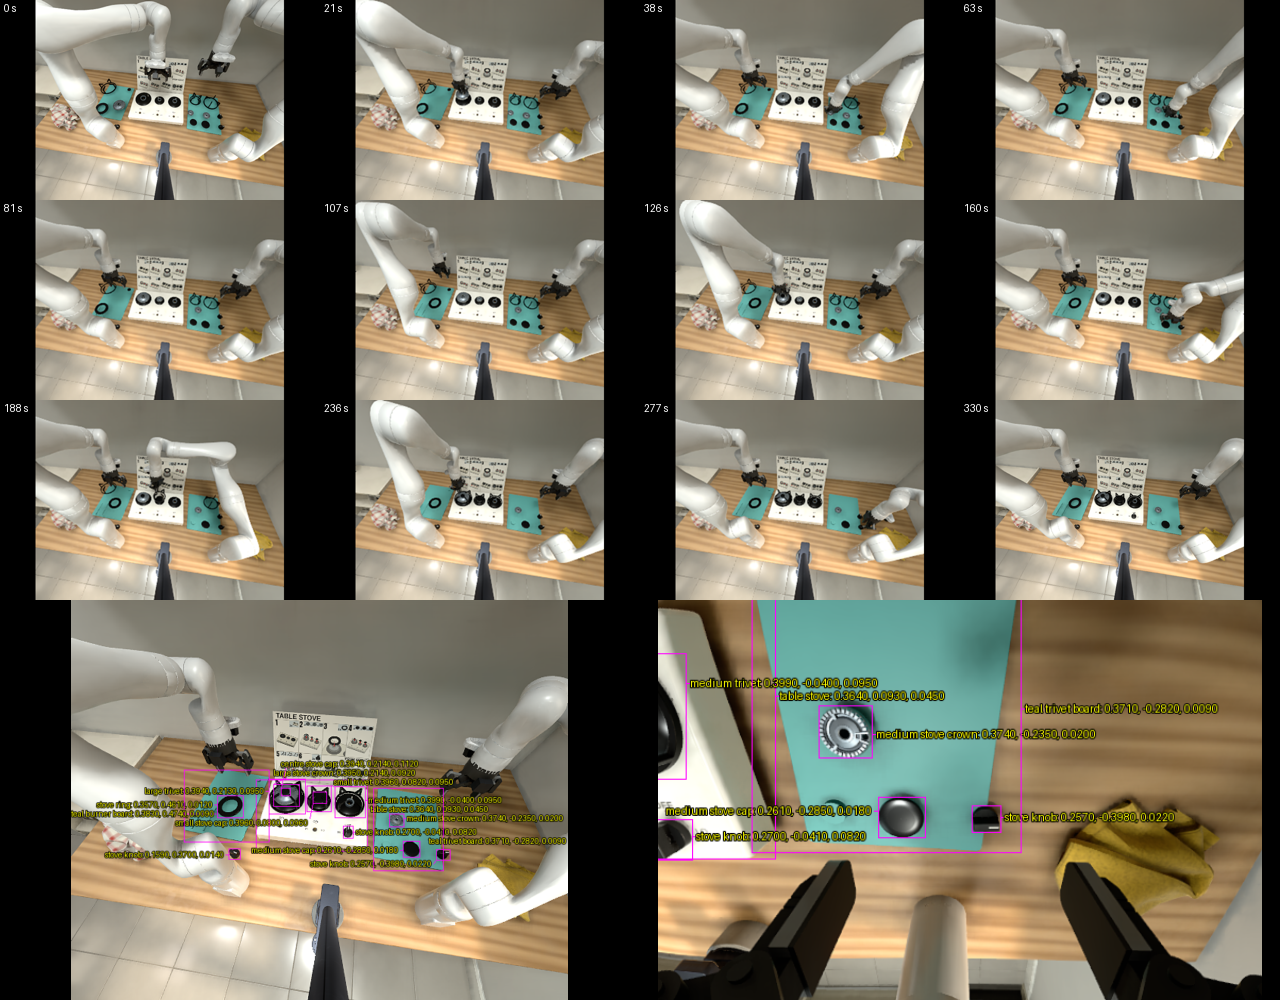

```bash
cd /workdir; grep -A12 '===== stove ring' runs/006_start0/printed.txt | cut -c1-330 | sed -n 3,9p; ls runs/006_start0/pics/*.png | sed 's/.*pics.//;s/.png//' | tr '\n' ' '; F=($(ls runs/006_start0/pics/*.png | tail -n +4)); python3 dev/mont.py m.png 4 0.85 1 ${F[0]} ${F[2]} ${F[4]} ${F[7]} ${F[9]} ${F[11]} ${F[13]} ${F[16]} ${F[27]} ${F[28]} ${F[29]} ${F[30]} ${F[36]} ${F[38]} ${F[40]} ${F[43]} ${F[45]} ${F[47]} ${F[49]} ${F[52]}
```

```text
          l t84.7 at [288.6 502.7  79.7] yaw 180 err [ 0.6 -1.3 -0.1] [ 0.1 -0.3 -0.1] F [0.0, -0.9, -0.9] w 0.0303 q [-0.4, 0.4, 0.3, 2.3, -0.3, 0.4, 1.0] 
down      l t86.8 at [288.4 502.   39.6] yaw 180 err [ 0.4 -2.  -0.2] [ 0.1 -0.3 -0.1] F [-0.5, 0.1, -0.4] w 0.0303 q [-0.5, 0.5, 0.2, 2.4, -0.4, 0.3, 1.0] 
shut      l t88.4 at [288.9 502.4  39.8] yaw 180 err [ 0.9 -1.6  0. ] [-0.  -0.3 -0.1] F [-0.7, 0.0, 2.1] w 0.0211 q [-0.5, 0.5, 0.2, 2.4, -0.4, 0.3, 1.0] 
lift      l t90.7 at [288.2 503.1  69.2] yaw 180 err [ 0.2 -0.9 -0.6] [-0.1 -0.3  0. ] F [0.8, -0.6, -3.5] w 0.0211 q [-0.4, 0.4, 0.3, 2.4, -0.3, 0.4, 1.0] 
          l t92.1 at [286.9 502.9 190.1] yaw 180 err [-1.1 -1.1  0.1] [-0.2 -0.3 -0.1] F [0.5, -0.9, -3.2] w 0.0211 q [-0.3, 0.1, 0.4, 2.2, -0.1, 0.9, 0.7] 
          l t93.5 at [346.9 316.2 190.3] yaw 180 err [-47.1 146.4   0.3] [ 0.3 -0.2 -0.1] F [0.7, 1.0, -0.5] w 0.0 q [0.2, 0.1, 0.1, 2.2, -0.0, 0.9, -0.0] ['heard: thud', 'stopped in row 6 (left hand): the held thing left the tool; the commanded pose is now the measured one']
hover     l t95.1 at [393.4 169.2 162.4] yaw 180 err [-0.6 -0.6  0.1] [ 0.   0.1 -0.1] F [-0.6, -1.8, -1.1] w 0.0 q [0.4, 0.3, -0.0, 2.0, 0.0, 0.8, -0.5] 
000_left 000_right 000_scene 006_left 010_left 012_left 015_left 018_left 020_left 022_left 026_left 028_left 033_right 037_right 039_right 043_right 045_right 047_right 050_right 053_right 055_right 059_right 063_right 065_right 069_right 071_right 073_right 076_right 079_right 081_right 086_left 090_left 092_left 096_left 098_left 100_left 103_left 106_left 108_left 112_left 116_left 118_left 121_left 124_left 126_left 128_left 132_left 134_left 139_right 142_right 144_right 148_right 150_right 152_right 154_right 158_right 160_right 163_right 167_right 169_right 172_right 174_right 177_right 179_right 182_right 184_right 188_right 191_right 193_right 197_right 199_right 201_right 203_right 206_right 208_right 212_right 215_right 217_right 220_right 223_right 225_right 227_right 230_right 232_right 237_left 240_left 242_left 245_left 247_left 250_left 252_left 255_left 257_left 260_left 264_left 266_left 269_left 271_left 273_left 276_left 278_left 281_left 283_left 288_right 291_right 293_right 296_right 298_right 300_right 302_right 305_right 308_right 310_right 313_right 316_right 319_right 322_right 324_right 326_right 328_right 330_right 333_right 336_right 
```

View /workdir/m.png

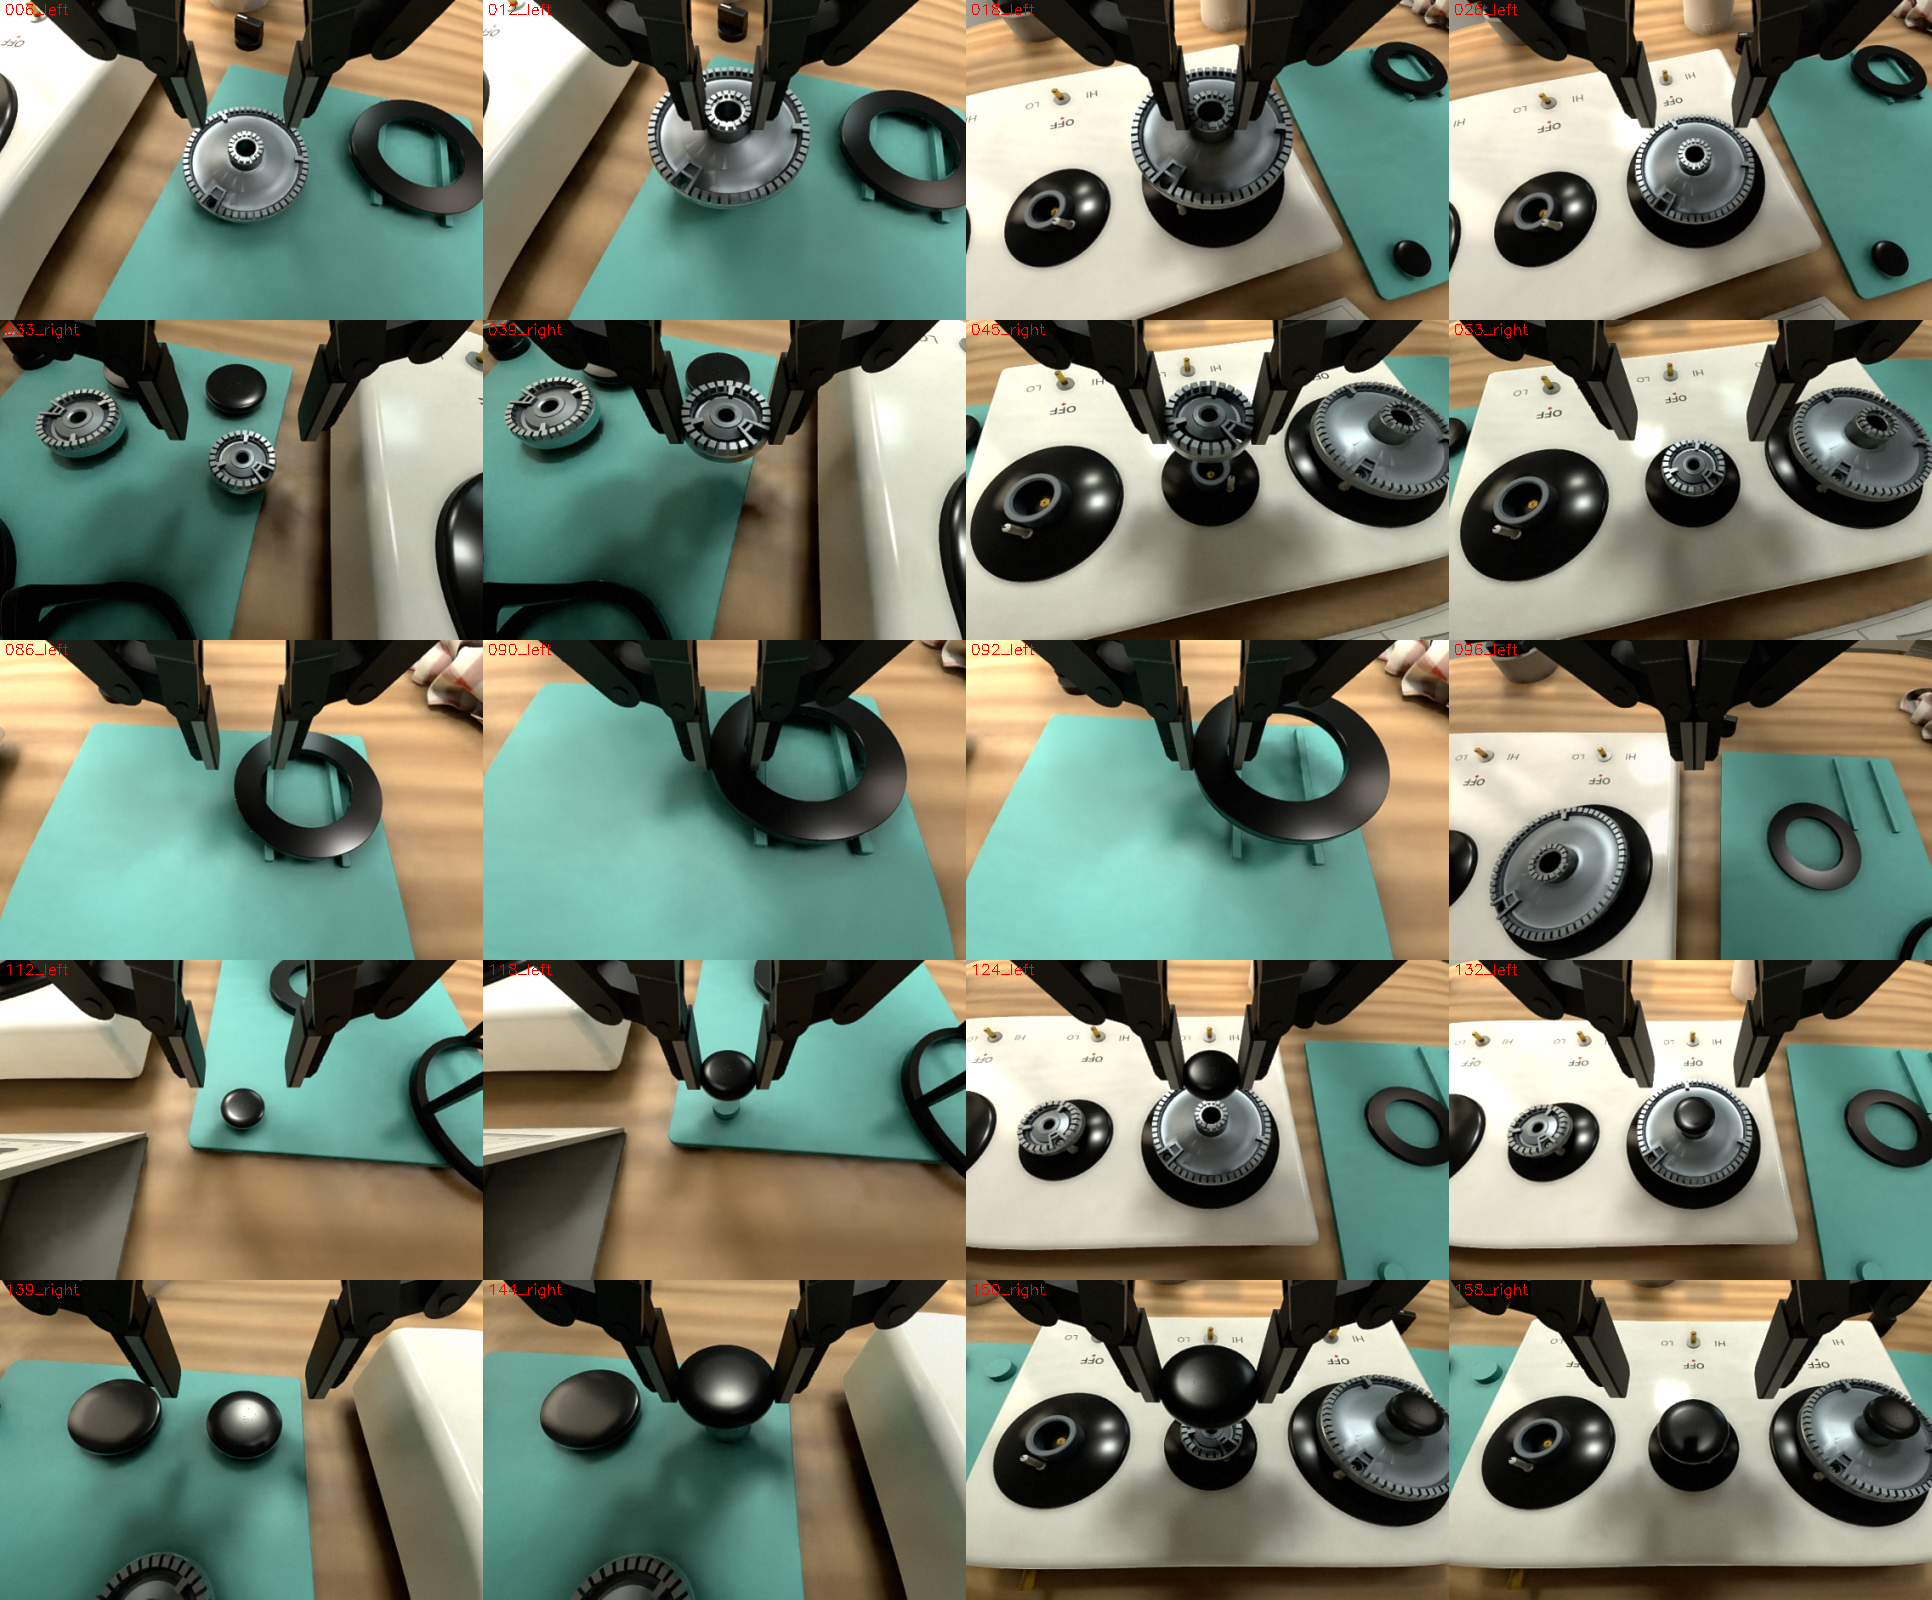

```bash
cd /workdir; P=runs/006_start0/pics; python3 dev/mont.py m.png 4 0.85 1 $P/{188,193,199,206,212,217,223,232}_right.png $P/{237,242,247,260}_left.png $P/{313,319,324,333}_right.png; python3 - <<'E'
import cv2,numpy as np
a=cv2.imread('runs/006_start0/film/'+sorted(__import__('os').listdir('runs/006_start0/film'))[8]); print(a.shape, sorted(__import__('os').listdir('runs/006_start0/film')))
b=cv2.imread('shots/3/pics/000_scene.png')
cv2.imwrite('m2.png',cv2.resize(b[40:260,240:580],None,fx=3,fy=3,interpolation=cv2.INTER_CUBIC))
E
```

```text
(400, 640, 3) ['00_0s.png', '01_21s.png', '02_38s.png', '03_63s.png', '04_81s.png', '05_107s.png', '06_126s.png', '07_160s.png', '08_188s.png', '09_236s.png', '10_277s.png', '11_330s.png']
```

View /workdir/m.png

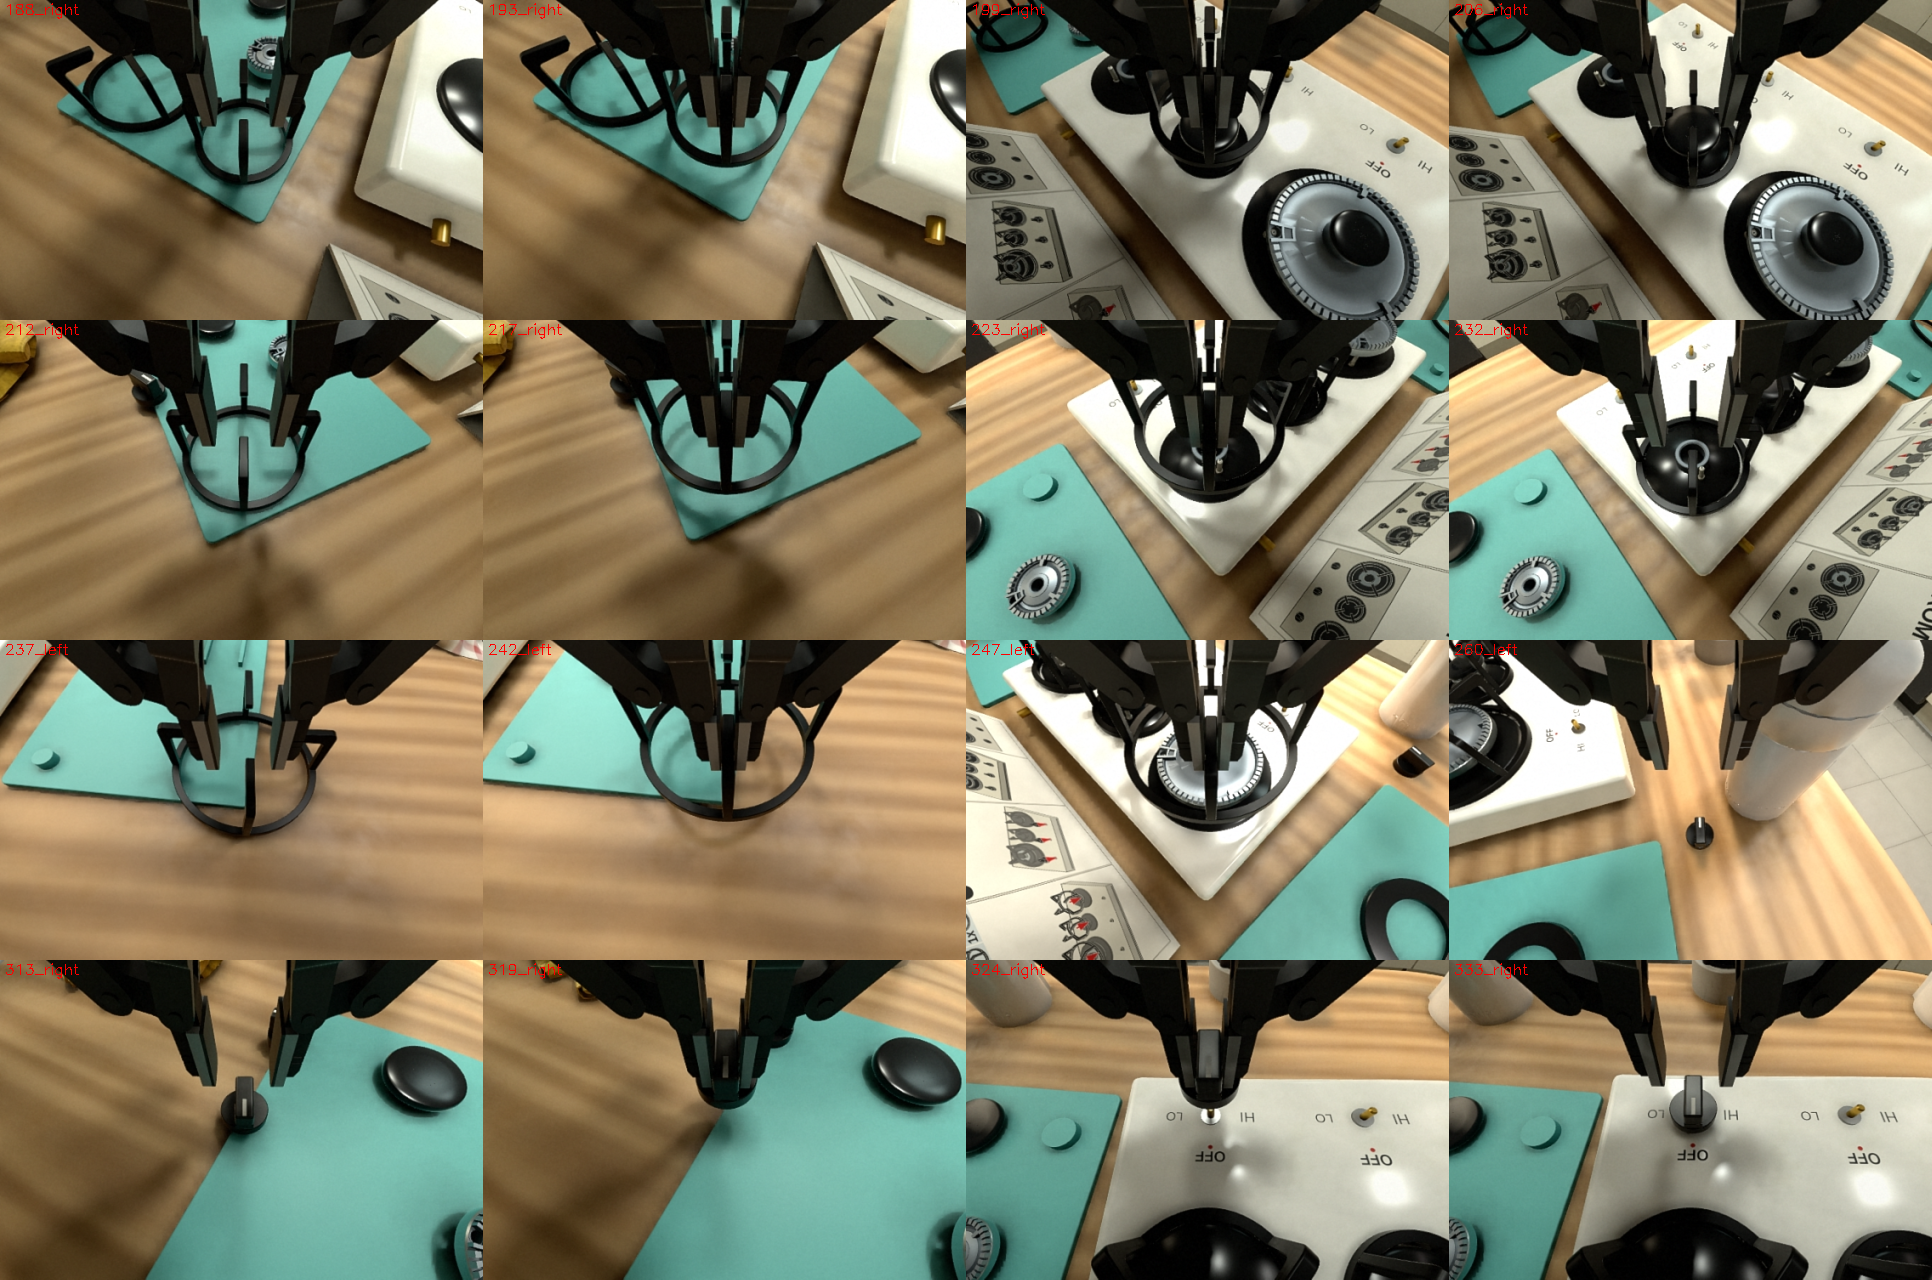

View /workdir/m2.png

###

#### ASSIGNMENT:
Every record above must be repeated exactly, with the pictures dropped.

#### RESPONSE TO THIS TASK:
```bash
cd /workdir; grep -A12 '===== stove ring' runs/006_start0/printed.txt | cut -c1-330 | sed -n 3,9p; ls runs/006_start0/pics/*.png | sed 's/.*pics.//;s/.png//' | tr '\n' ' '; F=($(ls runs/006_start0/pics/*.png | tail -n +4)); python3 dev/mont.py m.png 4 0.85 1 ${F[0]} ${F[2]} ${F[4]} ${F[7]} ${F[9]} ${F[11]} ${F[13]} ${F[16]} ${F[27]} ${F[28]} ${F[29]} ${F[30]} ${F[36]} ${F[38]} ${F[40]} ${F[43]} ${F[45]} ${F[47]} ${F[49]} ${F[52]}
```

```text
          l t84.7 at [288.6 502.7  79.7] yaw 180 err [ 0.6 -1.3 -0.1] [ 0.1 -0.3 -0.1] F [0.0, -0.9, -0.9] w 0.0303 q [-0.4, 0.4, 0.3, 2.3, -0.3, 0.4, 1.0] 
down      l t86.8 at [288.4 502.   39.6] yaw 180 err [ 0.4 -2.  -0.2] [ 0.1 -0.3 -0.1] F [-0.5, 0.1, -0.4] w 0.0303 q [-0.5, 0.5, 0.2, 2.4, -0.4, 0.3, 1.0] 
shut      l t88.4 at [288.9 502.4  39.8] yaw 180 err [ 0.9 -1.6  0. ] [-0.  -0.3 -0.1] F [-0.7, 0.0, 2.1] w 0.0211 q [-0.5, 0.5, 0.2, 2.4, -0.4, 0.3, 1.0] 
lift      l t90.7 at [288.2 503.1  69.2] yaw 180 err [ 0.2 -0.9 -0.6] [-0.1 -0.3  0. ] F [0.8, -0.6, -3.5] w 0.0211 q [-0.4, 0.4, 0.3, 2.4, -0.3, 0.4, 1.0] 
          l t92.1 at [286.9 502.9 190.1] yaw 180 err [-1.1 -1.1  0.1] [-0.2 -0.3 -0.1] F [0.5, -0.9, -3.2] w 0.0211 q [-0.3, 0.1, 0.4, 2.2, -0.1, 0.9, 0.7] 
          l t93.5 at [346.9 316.2 190.3] yaw 180 err [-47.1 146.4   0.3] [ 0.3 -0.2 -0.1] F [0.7, 1.0, -0.5] w 0.0 q [0.2, 0.1, 0.1, 2.2, -0.0, 0.9, -0.0] ['heard: thud', 'stopped in row 6 (left hand): the held thing left the tool; the commanded pose is now the measured one']
hover     l t95.1 at [393.4 169.2 162.4] yaw 180 err [-0.6 -0.6  0.1] [ 0.   0.1 -0.1] F [-0.6, -1.8, -1.1] w 0.0 q [0.4, 0.3, -0.0, 2.0, 0.0, 0.8, -0.5] 
000_left 000_right 000_scene 006_left 010_left 012_left 015_left 018_left 020_left 022_left 026_left 028_left 033_right 037_right 039_right 043_right 045_right 047_right 050_right 053_right 055_right 059_right 063_right 065_right 069_right 071_right 073_right 076_right 079_right 081_right 086_left 090_left 092_left 096_left 098_left 100_left 103_left 106_left 108_left 112_left 116_left 118_left 121_left 124_left 126_left 128_left 132_left 134_left 139_right 142_right 144_right 148_right 150_right 152_right 154_right 158_right 160_right 163_right 167_right 169_right 172_right 174_right 177_right 179_right 182_right 184_right 188_right 191_right 193_right 197_right 199_right 201_right 203_right 206_right 208_right 212_right 215_right 217_right 220_right 223_right 225_right 227_right 230_right 232_right 237_left 240_left 242_left 245_left 247_left 250_left 252_left 255_left 257_left 260_left 264_left 266_left 269_left 271_left 273_left 276_left 278_left 281_left 283_left 288_right 291_right 293_right 296_right 298_right 300_right 302_right 305_right 308_right 310_right 313_right 316_right 319_right 322_right 324_right 326_right 328_right 330_right 333_right 336_right 
```

View /workdir/m.png


```bash
cd /workdir; P=runs/006_start0/pics; python3 dev/mont.py m.png 4 0.85 1 $P/{188,193,199,206,212,217,223,232}_right.png $P/{237,242,247,260}_left.png $P/{313,319,324,333}_right.png; python3 - <<'E'
import cv2,numpy as np
a=cv2.imread('runs/006_start0/film/'+sorted(__import__('os').listdir('runs/006_start0/film'))[8]); print(a.shape, sorted(__import__('os').listdir('runs/006_start0/film')))
b=cv2.imread('shots/3/pics/000_scene.png')
cv2.imwrite('m2.png',cv2.resize(b[40:260,240:580],None,fx=3,fy=3,interpolation=cv2.INTER_CUBIC))
E
```

```text
(400, 640, 3) ['00_0s.png', '01_21s.png', '02_38s.png', '03_63s.png', '04_81s.png', '05_107s.png', '06_126s.png', '07_160s.png', '08_188s.png', '09_236s.png', '10_277s.png', '11_330s.png']
```

View /workdir/m.png


View /workdir/m2.png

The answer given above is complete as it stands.